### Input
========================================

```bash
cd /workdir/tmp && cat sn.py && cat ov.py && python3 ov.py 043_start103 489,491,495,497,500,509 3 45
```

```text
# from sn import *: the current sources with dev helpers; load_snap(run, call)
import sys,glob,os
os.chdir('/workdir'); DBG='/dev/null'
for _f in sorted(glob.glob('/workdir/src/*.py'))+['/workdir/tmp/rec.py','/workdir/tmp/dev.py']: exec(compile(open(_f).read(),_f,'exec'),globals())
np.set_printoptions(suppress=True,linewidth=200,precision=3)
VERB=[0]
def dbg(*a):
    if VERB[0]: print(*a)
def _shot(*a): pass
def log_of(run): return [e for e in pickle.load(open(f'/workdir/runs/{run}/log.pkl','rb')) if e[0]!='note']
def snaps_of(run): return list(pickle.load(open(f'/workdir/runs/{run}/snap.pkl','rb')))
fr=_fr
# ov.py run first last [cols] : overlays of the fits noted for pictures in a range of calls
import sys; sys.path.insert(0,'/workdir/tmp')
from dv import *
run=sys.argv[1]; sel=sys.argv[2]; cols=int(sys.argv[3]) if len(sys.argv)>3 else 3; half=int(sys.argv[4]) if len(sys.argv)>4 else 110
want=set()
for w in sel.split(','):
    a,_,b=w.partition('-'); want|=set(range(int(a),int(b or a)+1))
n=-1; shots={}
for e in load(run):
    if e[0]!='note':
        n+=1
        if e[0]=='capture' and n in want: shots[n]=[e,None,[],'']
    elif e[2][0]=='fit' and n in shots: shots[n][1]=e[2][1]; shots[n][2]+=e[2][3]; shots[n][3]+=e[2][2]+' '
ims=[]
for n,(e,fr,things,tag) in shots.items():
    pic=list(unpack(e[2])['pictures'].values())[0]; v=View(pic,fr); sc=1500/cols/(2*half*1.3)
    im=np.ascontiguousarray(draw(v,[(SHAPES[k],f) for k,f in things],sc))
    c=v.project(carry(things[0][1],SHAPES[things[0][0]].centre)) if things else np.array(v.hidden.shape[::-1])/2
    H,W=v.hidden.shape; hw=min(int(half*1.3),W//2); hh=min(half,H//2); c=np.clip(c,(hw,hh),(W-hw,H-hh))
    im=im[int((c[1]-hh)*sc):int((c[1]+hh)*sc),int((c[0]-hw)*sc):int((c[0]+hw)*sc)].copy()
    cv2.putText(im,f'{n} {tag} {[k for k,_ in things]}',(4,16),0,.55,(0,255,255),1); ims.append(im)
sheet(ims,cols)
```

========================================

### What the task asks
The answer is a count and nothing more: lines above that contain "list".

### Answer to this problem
2